Une seule solution, la prévention

La prévention est la pierre angulaire de la lutte contre cette épidémie. Des millions de décès pourraient être évités si l’on appliquait de façon plus stricte les mesures qui existent aujourd’hui. Il s’agit de politiques visant à promouvoir une action gouvernementale contre les MNT, une réglementation antitabac plus stricte, une alimentation saine et de l’exercice physique, tout en réduisant l’usage nocif de l’alcool et en améliorant l’accès aux soins de santé essentiels. Mais une amélioration de la situation passe aussi par une surveillance accrue, pour une détection plus précoce et un traitement adéquat, avec un accès sûr et bon marché aux médicaments.
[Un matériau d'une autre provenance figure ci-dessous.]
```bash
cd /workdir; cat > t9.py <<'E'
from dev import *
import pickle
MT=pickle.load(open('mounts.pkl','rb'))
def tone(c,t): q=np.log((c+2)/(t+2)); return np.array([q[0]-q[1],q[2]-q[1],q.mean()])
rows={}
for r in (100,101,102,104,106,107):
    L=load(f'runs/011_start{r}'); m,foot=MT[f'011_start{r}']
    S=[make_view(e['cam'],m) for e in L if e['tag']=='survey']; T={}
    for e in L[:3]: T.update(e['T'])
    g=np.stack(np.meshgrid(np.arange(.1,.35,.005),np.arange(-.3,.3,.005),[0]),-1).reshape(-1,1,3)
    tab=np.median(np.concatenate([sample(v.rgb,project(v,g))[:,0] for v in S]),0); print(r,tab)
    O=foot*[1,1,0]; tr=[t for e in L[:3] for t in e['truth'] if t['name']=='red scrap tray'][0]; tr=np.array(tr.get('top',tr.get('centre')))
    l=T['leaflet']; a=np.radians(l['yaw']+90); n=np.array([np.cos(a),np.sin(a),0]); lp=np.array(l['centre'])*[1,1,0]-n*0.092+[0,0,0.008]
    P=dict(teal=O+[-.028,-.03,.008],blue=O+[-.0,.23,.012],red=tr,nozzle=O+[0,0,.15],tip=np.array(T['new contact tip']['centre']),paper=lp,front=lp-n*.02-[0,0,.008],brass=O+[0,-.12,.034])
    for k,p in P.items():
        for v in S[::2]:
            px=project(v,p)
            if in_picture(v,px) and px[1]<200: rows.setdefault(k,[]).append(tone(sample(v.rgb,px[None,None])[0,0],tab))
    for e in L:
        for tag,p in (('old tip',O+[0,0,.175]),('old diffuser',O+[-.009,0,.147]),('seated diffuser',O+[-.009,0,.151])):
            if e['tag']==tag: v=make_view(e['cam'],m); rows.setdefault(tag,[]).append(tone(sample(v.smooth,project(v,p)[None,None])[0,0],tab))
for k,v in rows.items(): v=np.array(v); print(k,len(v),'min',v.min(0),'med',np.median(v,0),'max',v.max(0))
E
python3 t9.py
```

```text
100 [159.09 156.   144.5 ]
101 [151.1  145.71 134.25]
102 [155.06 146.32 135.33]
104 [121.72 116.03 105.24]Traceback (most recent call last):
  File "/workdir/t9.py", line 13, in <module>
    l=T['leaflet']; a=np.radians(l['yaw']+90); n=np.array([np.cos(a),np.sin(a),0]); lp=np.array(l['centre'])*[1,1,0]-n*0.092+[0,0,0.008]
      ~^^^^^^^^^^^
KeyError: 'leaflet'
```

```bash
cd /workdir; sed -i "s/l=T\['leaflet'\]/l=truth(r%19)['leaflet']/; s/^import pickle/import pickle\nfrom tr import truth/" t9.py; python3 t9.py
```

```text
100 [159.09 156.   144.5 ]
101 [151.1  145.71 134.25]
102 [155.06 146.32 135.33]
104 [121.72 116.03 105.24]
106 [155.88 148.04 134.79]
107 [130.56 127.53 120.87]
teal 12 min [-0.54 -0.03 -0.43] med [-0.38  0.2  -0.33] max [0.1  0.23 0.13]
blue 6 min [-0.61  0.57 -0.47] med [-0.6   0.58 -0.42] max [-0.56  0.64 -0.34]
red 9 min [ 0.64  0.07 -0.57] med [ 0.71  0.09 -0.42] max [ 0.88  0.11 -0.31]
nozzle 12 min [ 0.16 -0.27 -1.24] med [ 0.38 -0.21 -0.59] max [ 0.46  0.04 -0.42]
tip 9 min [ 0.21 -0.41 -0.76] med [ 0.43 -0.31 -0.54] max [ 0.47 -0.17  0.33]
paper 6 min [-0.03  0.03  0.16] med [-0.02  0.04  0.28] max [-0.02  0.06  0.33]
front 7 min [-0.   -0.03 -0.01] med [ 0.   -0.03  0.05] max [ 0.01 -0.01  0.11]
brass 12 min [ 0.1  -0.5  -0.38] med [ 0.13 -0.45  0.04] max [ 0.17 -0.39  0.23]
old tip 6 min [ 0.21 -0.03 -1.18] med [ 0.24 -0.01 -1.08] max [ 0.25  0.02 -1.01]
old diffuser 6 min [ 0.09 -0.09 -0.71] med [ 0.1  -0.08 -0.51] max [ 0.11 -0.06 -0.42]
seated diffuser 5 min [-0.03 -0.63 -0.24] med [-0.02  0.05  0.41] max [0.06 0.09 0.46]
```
La réunion d’experts qui s’ouvre ce lundi 19 septembre à New York débouchera sur la rédaction d’une déclaration de principes à suivre pour lutter contre l’épidémie mondiale de maladies non transmissibles. Au cours de la semaine, les 193 États membres, présents à la séance plénière de l’Assemblée générale des Nations unies, se prononceront sur ce texte à la demande expresse du Secrétaire général de l’ONU, Ban Ki-Moon.

Faute de mesures, les maladies non transmissibles tueront 52 millions d’êtres humains chaque année, environ le nombre total des victimes de la deuxième guerre mondiale… sans qu’un moindre coup de canon ne soit tiré.